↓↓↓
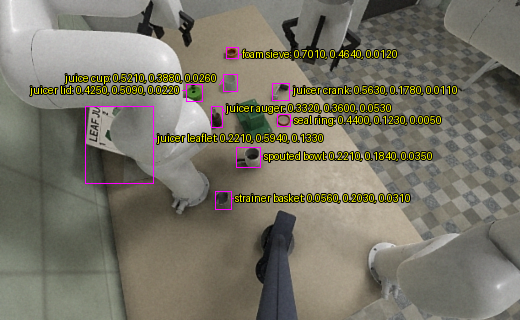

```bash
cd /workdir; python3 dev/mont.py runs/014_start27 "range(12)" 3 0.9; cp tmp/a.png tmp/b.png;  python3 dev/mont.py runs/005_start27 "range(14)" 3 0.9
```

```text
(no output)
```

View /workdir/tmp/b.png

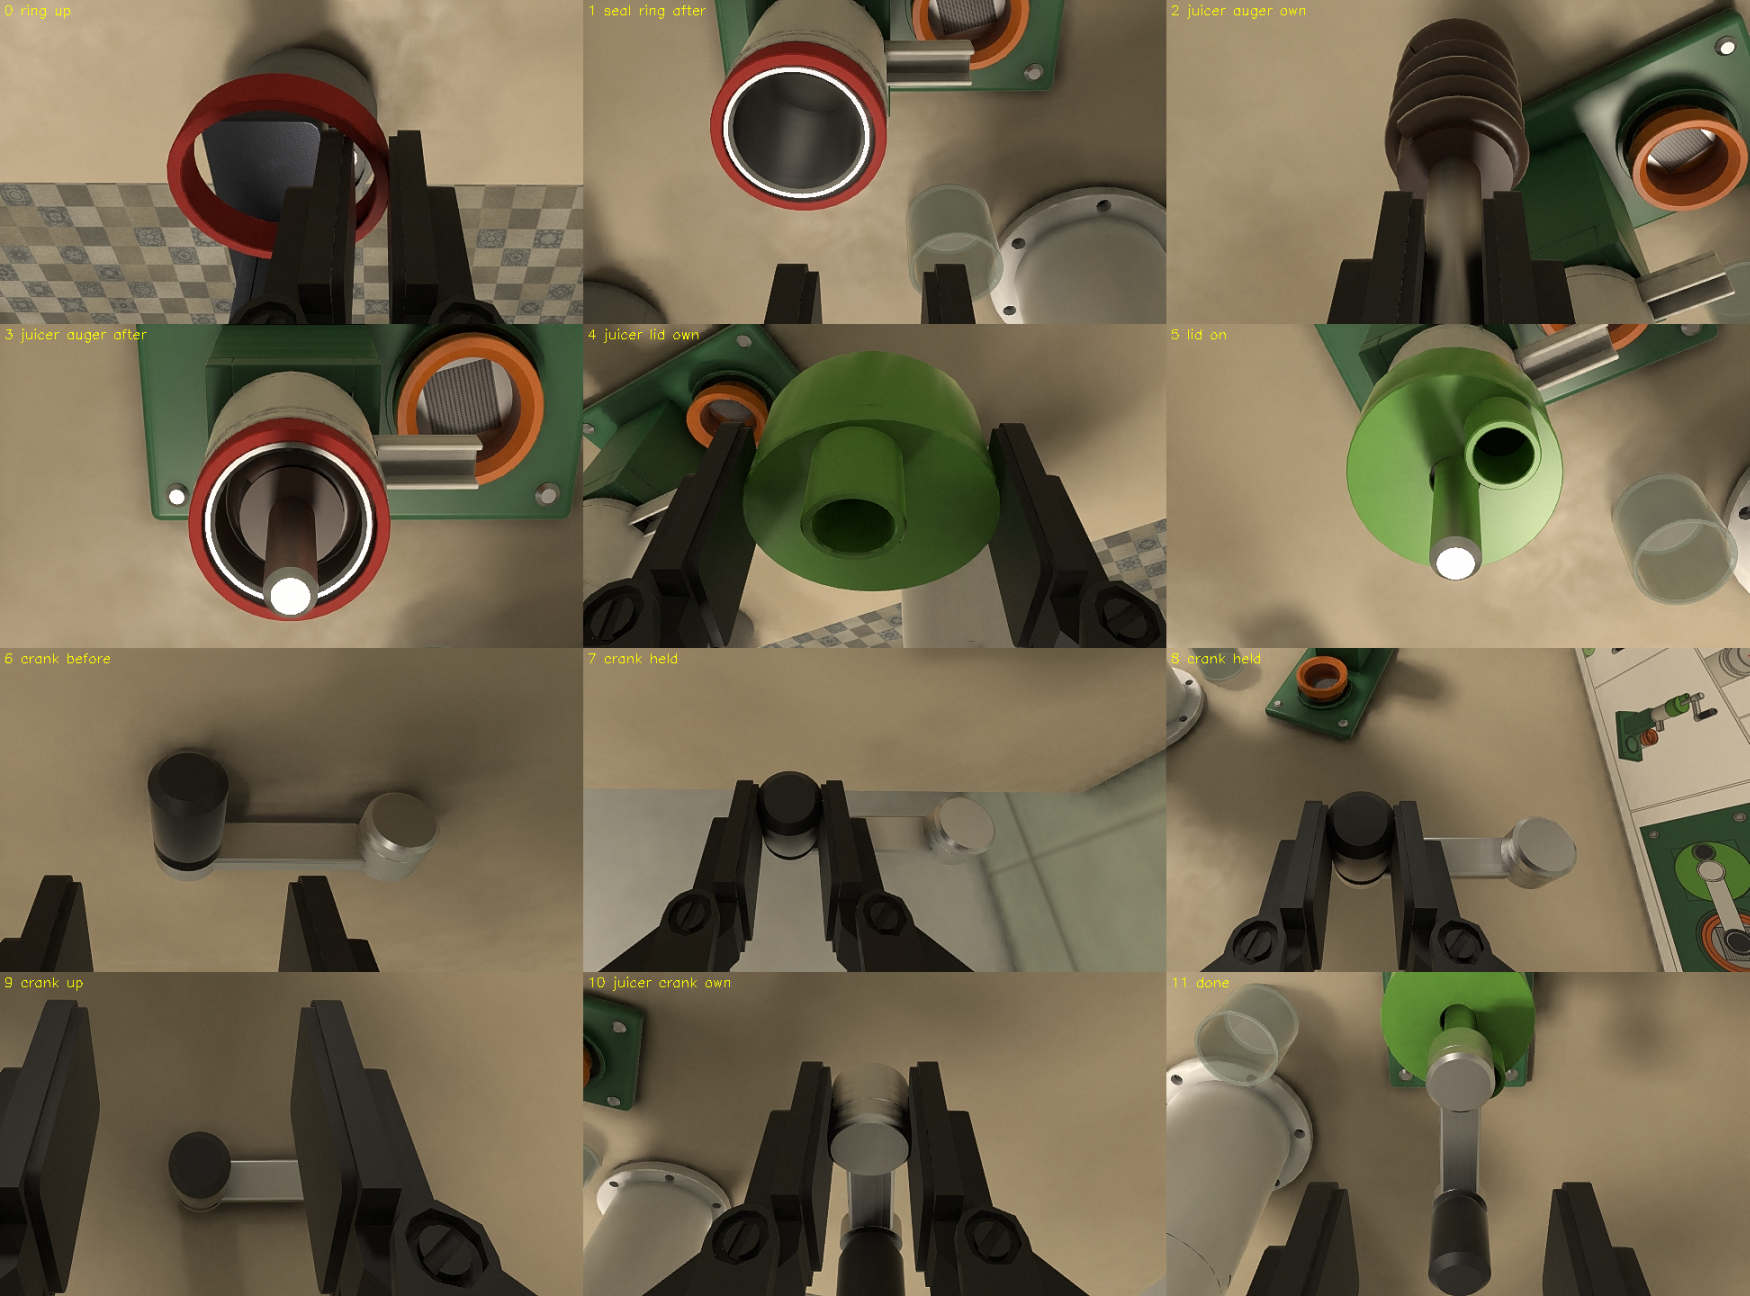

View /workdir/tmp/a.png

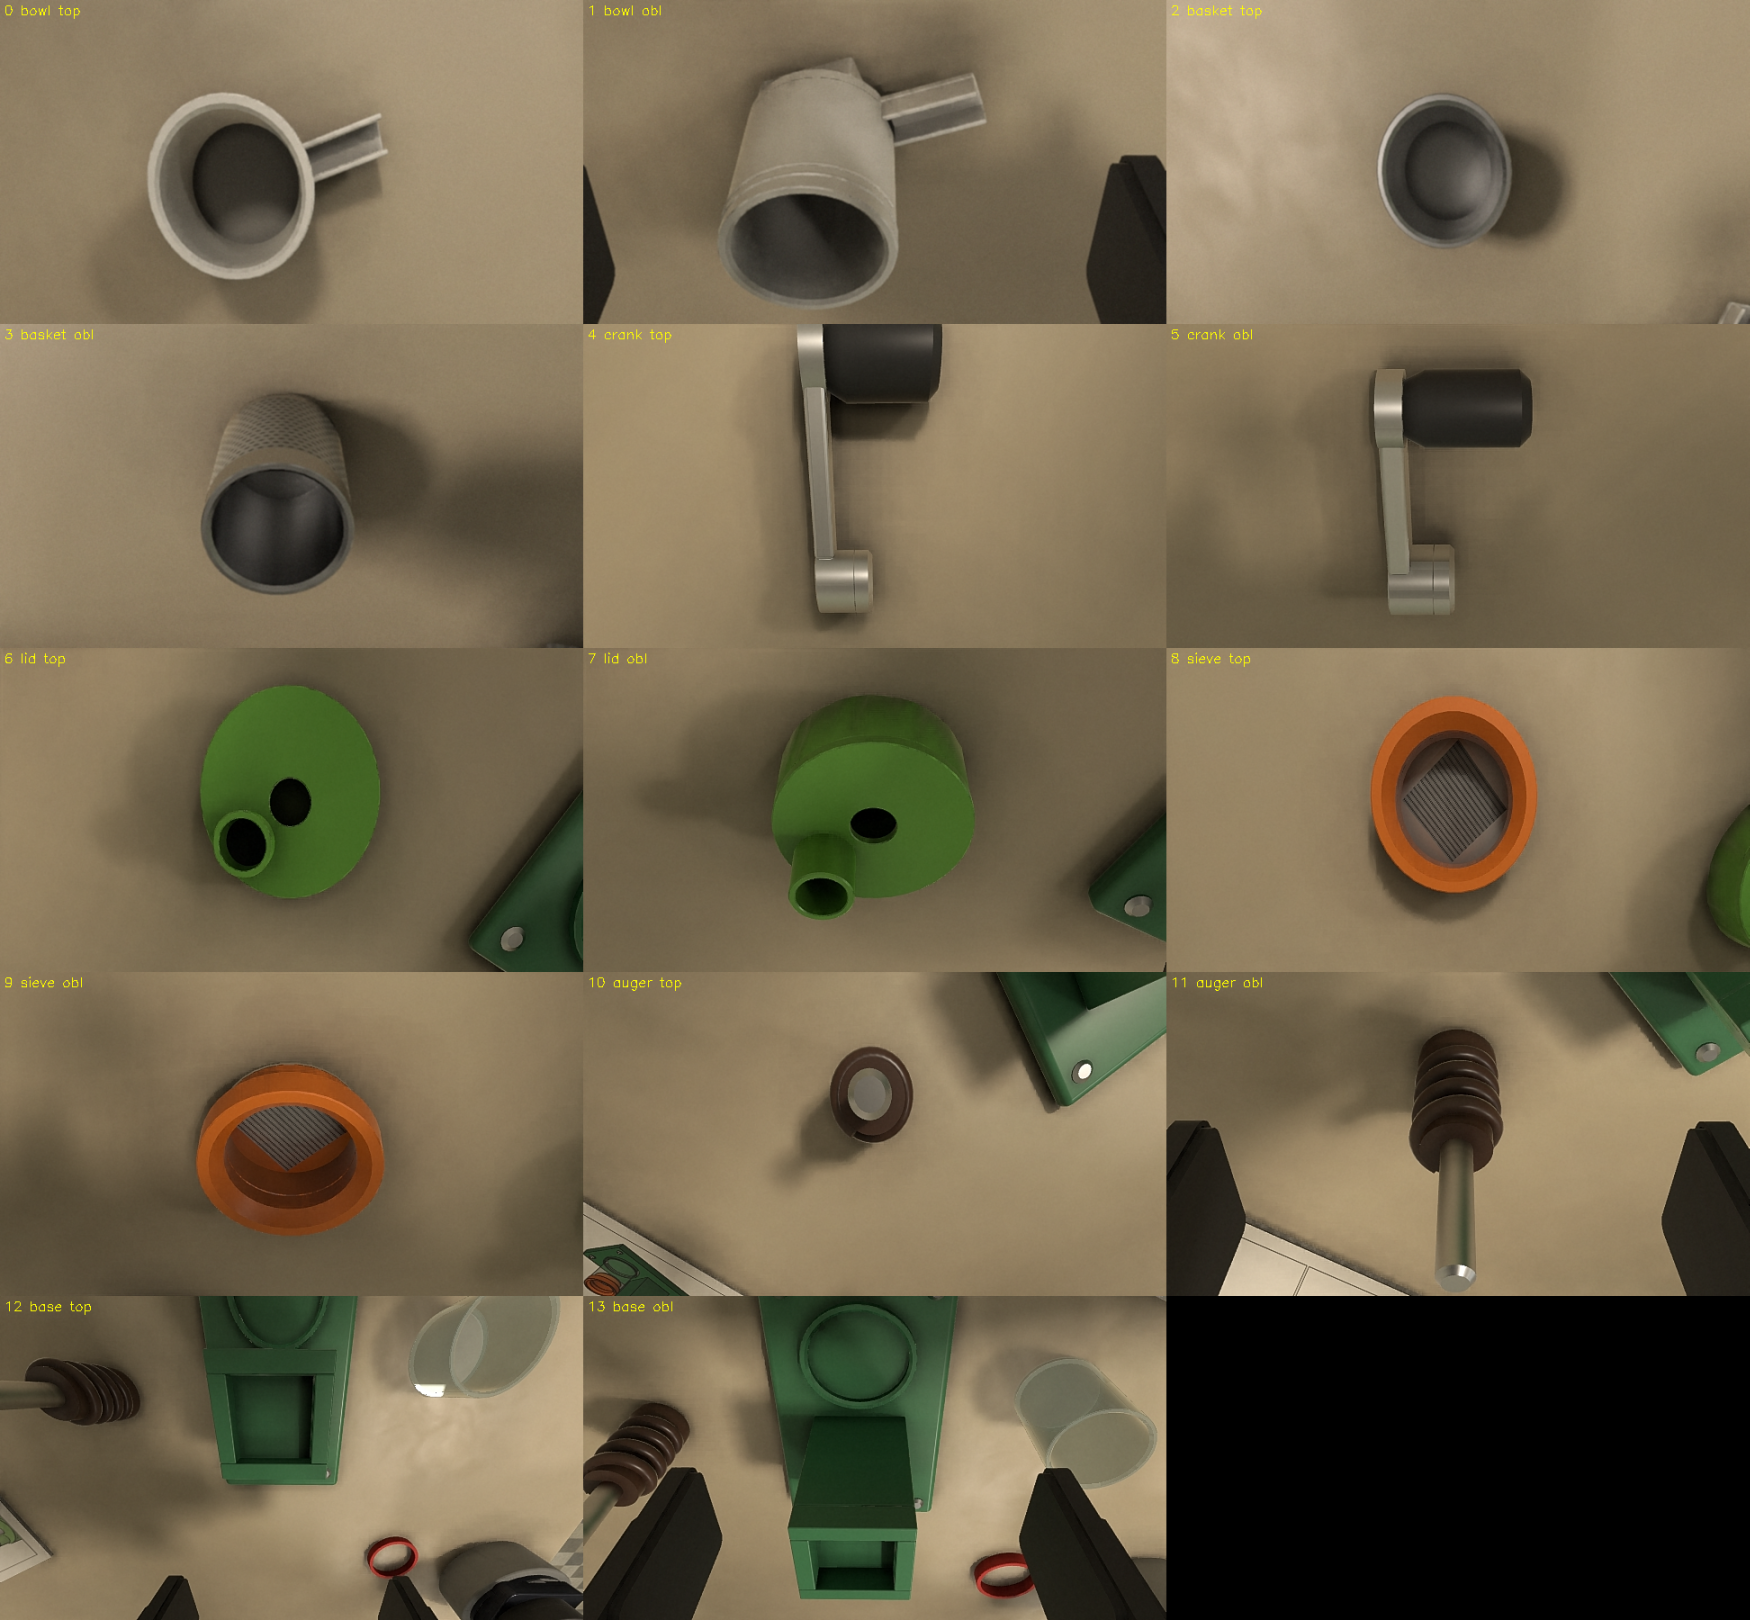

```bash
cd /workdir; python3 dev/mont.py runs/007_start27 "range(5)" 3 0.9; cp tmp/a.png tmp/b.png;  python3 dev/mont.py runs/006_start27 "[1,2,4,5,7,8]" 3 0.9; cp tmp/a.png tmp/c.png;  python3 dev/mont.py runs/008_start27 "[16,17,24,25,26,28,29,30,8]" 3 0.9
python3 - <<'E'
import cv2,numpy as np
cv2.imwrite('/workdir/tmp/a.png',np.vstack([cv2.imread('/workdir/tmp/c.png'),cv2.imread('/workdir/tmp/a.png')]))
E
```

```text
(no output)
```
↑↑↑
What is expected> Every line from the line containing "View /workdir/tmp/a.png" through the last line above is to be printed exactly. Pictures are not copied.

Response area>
View /workdir/tmp/a.png


```bash
cd /workdir; python3 dev/mont.py runs/007_start27 "range(5)" 3 0.9; cp tmp/a.png tmp/b.png;  python3 dev/mont.py runs/006_start27 "[1,2,4,5,7,8]" 3 0.9; cp tmp/a.png tmp/c.png;  python3 dev/mont.py runs/008_start27 "[16,17,24,25,26,28,29,30,8]" 3 0.9
python3 - <<'E'
import cv2,numpy as np
cv2.imwrite('/workdir/tmp/a.png',np.vstack([cv2.imread('/workdir/tmp/c.png'),cv2.imread('/workdir/tmp/a.png')]))
E
```

```text
(no output)
```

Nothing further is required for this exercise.